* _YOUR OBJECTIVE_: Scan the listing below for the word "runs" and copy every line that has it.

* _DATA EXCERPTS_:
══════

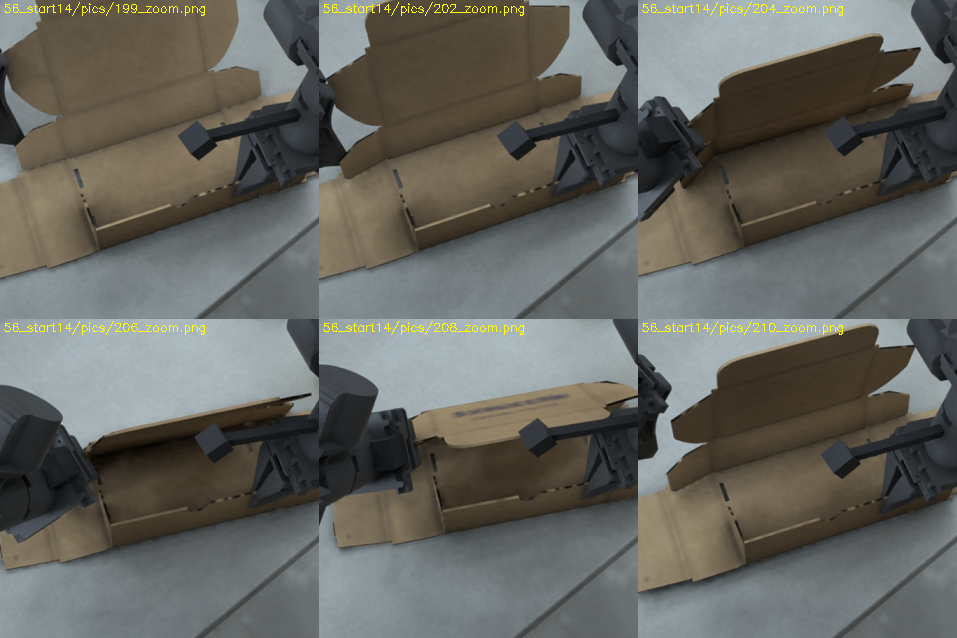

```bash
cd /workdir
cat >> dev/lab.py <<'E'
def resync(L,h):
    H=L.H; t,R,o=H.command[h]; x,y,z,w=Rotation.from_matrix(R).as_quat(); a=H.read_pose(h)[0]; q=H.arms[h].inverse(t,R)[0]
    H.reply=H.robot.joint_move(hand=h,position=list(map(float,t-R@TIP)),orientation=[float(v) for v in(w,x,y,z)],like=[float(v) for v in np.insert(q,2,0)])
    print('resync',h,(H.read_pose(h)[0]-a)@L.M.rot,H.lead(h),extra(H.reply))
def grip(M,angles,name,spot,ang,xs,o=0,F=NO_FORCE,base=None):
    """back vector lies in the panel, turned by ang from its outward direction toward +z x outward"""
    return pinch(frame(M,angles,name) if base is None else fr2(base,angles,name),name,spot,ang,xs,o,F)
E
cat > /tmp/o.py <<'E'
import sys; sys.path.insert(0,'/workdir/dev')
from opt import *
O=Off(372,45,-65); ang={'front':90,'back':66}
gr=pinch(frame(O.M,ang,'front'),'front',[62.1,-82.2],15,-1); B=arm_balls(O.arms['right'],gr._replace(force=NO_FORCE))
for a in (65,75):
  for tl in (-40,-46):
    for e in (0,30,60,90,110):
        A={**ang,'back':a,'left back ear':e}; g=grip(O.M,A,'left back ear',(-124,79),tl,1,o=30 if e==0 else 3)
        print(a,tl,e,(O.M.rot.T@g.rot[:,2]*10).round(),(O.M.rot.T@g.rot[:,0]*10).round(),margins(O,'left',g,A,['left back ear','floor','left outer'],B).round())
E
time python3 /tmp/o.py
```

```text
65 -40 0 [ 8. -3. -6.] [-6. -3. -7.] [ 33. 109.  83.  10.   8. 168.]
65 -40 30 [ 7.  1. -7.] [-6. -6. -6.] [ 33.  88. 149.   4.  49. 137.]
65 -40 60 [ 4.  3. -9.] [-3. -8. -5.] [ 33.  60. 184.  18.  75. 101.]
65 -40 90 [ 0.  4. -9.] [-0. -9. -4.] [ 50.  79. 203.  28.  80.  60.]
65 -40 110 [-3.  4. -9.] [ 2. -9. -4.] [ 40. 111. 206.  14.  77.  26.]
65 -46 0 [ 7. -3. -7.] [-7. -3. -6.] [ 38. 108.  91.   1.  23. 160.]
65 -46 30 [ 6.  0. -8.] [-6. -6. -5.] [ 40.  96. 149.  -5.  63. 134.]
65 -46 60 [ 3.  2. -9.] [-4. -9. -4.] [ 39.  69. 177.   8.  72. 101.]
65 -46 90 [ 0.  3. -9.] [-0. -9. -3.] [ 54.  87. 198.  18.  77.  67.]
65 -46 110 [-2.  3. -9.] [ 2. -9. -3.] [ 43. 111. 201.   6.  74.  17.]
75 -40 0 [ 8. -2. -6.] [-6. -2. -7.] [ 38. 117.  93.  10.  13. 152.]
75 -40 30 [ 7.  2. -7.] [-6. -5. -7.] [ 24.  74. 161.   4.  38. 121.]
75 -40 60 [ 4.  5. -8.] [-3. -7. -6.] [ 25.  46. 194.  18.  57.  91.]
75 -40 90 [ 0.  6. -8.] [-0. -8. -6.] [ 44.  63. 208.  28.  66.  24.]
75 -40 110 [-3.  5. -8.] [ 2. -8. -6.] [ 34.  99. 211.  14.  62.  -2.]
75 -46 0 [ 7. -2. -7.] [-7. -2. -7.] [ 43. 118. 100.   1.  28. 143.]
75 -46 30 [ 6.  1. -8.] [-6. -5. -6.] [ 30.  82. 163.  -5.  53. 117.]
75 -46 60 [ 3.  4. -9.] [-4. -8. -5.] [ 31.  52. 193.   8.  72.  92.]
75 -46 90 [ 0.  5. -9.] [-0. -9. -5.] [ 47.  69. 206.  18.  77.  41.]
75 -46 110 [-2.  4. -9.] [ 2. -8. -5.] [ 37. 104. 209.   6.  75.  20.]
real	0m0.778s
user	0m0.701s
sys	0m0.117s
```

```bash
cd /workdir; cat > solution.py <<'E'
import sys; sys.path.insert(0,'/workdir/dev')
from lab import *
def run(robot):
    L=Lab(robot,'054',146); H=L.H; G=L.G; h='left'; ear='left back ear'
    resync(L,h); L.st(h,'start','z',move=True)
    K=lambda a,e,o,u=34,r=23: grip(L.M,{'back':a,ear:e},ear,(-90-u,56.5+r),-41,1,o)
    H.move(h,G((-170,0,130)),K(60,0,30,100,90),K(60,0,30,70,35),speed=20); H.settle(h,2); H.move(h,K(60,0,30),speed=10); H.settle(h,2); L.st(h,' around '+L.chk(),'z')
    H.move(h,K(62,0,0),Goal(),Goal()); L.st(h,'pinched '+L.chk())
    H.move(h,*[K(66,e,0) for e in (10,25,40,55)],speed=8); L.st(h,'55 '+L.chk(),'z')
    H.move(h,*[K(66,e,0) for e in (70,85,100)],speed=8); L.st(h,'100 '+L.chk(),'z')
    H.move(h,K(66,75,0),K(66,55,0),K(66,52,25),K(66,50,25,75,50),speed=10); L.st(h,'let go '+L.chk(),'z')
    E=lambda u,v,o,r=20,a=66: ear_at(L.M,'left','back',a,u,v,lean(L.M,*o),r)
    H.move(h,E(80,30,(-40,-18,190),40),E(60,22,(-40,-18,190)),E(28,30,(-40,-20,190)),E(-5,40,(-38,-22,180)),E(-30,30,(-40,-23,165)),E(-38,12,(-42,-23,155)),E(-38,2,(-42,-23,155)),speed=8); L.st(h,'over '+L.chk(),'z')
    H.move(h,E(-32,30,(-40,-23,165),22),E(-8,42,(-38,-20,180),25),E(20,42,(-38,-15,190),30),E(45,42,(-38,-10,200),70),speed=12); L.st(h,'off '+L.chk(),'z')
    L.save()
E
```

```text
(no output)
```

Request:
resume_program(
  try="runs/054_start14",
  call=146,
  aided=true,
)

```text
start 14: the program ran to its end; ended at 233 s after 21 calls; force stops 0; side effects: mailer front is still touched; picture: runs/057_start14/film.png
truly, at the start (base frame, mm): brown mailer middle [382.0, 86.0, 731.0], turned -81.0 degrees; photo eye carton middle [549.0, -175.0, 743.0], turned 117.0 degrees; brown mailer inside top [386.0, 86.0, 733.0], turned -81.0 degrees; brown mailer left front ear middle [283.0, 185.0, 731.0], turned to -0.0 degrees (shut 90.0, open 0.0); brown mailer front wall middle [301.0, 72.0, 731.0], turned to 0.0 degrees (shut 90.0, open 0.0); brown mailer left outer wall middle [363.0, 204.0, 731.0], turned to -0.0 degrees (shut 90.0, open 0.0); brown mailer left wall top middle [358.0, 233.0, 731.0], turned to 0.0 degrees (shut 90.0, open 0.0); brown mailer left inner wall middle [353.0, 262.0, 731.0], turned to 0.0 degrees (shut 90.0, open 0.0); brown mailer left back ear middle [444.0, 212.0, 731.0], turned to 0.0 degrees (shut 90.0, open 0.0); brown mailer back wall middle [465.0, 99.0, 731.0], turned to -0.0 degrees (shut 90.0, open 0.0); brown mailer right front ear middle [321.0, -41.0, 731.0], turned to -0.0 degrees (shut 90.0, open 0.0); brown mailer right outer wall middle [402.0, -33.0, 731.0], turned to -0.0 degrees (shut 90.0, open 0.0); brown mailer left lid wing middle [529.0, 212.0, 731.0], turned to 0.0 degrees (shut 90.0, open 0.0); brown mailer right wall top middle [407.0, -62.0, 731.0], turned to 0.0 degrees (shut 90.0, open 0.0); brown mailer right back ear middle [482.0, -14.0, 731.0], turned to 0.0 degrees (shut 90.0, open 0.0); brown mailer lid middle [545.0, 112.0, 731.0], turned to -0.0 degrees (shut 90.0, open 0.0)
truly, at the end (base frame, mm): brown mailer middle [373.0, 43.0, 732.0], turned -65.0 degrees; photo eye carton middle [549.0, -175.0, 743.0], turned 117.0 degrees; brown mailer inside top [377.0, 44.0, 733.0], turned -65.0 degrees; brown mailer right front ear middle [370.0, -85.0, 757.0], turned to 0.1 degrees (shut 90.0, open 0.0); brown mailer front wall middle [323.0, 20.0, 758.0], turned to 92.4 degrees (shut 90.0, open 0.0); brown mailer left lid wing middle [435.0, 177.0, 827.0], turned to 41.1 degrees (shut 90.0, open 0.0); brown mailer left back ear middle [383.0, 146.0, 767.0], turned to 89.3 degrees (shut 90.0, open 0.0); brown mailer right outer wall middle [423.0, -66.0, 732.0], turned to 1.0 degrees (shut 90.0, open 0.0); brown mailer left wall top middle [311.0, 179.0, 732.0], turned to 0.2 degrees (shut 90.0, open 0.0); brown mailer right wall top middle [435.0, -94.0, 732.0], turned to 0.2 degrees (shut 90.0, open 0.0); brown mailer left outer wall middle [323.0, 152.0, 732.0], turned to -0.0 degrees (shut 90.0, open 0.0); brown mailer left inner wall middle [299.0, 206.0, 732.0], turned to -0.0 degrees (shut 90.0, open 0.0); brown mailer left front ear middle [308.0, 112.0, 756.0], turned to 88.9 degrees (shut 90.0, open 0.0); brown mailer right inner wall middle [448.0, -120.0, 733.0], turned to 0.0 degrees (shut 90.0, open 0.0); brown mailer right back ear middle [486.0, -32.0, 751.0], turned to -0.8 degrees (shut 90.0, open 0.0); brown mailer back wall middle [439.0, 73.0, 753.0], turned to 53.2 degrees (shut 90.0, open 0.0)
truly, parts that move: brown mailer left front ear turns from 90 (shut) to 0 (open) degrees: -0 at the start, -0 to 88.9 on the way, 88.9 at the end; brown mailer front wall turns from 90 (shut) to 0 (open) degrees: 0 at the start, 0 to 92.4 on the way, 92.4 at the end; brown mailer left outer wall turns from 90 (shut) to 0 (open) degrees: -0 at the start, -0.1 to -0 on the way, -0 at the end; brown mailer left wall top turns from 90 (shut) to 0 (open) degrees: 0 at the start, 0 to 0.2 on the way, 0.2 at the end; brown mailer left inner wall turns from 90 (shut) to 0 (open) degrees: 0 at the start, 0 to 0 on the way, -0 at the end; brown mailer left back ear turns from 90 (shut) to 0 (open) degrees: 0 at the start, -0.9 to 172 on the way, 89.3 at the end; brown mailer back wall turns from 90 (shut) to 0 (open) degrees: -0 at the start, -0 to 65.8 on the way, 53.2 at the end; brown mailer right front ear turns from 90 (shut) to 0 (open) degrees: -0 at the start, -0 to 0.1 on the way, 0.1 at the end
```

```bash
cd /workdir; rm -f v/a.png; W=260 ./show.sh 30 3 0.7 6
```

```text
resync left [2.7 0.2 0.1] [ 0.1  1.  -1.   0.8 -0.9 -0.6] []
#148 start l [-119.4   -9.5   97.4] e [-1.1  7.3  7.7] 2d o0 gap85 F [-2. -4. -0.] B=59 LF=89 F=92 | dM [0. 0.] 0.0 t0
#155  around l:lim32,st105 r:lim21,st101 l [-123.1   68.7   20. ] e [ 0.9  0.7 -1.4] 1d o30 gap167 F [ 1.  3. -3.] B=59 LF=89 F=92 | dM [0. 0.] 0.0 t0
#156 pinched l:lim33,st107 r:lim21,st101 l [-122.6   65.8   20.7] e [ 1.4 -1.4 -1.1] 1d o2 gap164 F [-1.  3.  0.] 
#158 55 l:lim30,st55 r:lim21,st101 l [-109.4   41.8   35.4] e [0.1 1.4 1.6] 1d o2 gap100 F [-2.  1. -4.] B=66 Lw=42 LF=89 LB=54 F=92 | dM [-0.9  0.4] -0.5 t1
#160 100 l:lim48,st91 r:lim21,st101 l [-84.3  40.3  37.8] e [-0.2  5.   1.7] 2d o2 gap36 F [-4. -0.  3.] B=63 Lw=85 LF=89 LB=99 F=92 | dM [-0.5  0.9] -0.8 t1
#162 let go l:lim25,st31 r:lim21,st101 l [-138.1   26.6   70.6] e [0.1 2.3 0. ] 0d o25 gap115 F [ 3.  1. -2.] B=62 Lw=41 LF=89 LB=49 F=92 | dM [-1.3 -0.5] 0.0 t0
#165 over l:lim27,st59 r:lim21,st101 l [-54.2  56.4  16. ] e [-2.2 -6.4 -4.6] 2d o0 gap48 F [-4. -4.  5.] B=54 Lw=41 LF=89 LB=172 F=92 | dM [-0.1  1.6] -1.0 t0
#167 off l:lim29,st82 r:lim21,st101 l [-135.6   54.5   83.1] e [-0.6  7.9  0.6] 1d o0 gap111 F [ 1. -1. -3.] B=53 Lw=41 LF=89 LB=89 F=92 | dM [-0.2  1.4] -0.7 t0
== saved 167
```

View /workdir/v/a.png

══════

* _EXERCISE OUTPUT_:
  try="runs/054_start14",
start 14: the program ran to its end; ended at 233 s after 21 calls; force stops 0; side effects: mailer front is still touched; picture: runs/057_start14/film.png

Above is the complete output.